«Я вызову Брюсова на дуэль», – пишет он в письме к другу. И, не в силах одолеть собственный темперамент, говорит об этом случайным встречным, в особенности молодым впечатлительным девицам. Дуэль? Стреляться? Те ахают и смотрят на поэта с нескрываемым интересом.
– Вот это да! – шепчет юная Маша Закревская из Института благородных девиц.
– Поэт! – таким же восторженным голосом отвечает ей подружка Даша Пчелинцева.
Скорость света
Если я сяду верхом на луч света и помчусь вместе с ним, что я увижу? Мир остановится? Замрет? Во всяком случае, выглядеть он будет странно. А если кто-то на таком же луче понесется мне навстречу? Означает ли это, что мы будем сближаться с двойной скоростью света? Увы, дорогие мои современники, не означает. Потому что скорости выше световой не бывает, кто бы как бы и куда ни перемещался. Скорость света всегда одна и та же – триста тысяч. И она не зависит от движения излучающего этот свет тела. К нам он стремительно летит или от нас… Может меняться только его частота, но не скорость. Триста одна тысяча – уже невозможна. Это окончательная и бесповоротная истина. Каков вывод? Логически он прост. Но, с точки зрения здравого смысла, нелеп: сближаться мы, сидящие на встречных лучах, будем все с той же скоростью – триста тысяч. Выходит, 3 + 3 = 3. Диковинная арифметика, не правда ли? Более чем! Но при скоростях, близких к световой, примерно так и будет. И нам теперь придется уживаться с этой «странностью».
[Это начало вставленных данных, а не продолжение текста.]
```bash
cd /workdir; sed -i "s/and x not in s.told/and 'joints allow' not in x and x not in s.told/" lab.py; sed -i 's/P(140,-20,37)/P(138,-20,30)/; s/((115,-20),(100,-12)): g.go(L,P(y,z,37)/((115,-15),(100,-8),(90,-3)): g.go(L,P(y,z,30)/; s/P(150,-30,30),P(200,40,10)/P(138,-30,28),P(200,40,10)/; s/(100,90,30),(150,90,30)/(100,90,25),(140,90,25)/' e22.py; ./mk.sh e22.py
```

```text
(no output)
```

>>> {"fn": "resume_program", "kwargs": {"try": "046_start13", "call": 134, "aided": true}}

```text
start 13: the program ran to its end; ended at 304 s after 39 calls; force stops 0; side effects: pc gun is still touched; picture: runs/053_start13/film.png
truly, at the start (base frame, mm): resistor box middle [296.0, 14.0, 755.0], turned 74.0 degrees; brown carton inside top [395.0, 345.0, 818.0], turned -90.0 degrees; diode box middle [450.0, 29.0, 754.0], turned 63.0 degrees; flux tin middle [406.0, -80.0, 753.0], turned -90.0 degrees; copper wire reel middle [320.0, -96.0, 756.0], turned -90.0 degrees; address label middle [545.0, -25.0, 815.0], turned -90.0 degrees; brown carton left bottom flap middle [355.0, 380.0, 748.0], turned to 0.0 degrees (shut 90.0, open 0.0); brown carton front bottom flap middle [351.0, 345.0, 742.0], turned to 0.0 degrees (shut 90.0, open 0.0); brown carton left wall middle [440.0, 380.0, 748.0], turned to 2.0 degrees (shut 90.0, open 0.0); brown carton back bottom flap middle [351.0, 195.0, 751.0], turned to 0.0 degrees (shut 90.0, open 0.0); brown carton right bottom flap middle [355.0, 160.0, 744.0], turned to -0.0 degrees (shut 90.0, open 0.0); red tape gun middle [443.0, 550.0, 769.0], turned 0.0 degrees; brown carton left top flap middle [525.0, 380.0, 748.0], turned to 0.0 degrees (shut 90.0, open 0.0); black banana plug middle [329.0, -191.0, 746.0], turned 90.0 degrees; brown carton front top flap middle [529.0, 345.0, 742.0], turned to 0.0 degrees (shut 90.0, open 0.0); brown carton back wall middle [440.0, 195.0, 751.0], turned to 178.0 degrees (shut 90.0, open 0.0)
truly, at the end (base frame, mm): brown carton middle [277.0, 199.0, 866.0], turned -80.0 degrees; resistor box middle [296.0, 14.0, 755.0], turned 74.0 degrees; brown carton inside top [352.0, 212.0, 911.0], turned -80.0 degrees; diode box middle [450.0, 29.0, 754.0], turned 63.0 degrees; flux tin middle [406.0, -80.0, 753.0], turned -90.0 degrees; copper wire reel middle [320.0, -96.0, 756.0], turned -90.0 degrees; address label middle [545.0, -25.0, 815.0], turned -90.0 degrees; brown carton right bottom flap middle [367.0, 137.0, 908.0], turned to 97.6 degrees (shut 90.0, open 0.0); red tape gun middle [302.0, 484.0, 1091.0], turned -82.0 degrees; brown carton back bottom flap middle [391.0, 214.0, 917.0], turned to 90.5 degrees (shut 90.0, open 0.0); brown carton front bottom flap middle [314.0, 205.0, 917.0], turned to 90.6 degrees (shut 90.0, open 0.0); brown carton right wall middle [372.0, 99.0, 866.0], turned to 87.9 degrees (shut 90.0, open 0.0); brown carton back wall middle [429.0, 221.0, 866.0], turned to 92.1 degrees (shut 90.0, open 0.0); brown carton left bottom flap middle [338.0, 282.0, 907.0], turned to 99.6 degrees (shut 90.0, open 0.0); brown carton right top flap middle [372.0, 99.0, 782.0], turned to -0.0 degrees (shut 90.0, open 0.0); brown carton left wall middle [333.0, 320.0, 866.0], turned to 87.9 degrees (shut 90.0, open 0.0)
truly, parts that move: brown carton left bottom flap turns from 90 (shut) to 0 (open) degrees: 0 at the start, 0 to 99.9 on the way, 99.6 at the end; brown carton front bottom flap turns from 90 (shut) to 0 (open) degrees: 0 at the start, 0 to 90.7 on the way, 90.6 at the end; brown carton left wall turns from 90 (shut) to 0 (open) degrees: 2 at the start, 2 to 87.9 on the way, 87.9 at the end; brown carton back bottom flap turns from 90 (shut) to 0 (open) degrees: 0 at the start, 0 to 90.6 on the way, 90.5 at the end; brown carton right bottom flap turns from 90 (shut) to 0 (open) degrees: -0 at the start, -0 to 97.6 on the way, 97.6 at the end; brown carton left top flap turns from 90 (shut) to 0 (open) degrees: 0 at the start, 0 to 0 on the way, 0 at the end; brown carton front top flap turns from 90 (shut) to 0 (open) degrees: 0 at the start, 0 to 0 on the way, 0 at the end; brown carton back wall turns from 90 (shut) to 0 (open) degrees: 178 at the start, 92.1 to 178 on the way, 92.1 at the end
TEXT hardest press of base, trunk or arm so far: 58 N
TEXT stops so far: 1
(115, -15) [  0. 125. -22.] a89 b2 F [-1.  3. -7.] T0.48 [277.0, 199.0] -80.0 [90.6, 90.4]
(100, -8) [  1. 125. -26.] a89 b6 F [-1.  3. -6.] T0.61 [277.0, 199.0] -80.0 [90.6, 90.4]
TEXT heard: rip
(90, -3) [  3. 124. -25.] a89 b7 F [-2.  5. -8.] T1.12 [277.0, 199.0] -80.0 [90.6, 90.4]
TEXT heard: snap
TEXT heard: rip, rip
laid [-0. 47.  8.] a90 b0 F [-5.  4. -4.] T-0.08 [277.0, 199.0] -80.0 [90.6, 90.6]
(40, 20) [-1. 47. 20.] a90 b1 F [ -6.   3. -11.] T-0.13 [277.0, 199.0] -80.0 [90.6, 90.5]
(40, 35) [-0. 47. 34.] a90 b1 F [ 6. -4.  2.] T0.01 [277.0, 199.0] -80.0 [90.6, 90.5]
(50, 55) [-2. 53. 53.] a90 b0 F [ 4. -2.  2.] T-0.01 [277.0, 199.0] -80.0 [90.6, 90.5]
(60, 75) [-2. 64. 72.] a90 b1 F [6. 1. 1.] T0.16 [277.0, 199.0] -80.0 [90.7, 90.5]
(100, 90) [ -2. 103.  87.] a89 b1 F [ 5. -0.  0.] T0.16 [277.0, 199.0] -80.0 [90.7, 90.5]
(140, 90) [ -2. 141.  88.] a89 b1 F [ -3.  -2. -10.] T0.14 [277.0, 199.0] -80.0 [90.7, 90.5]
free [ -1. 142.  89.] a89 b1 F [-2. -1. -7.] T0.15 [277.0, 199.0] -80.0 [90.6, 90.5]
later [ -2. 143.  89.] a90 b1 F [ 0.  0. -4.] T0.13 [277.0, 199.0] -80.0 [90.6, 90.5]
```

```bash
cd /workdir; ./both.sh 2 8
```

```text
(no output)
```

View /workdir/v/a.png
Но какой вывод следует из нового сложения скоростей? – задает себе вопрос патентный эксперт. – Один-единственный: при быстрых перемещениях не скорости сближения будут расти, а пространство вынуждено будет сжиматься. Или растягиваться. В любом случае оно будет деформироваться. А поскольку время и пространство неразрывно связаны, то и время тоже будет сжиматься. Или растягиваться. Прощайте, абсолютные времена, чинно текущие из прошлого в будущее. Прощайте навсегда. Все зависит от скорости наблюдателя. От движения относительно системы отсчета, то есть от той точки, где стою я со своими часами. Ну а если я не стою, а куда-то лечу? Скажем, к другим планетам, звездам. В моем корабле часы идут в своем ритме. И, вполне вероятно, что медленнее, чем на оставленной мною матушке-земле. Вывод сумасшедший, самому как-то зябко, но деваться некуда. Просто надо попробовать все это серьезно, последовательно и нудно просчитать. Математику сотрудник патентного бюро, получивший образование в Цюрихском политехе, трепетно любил и довольно хорошо ею владел. Еще бы! Сам Герман Минковский его учил.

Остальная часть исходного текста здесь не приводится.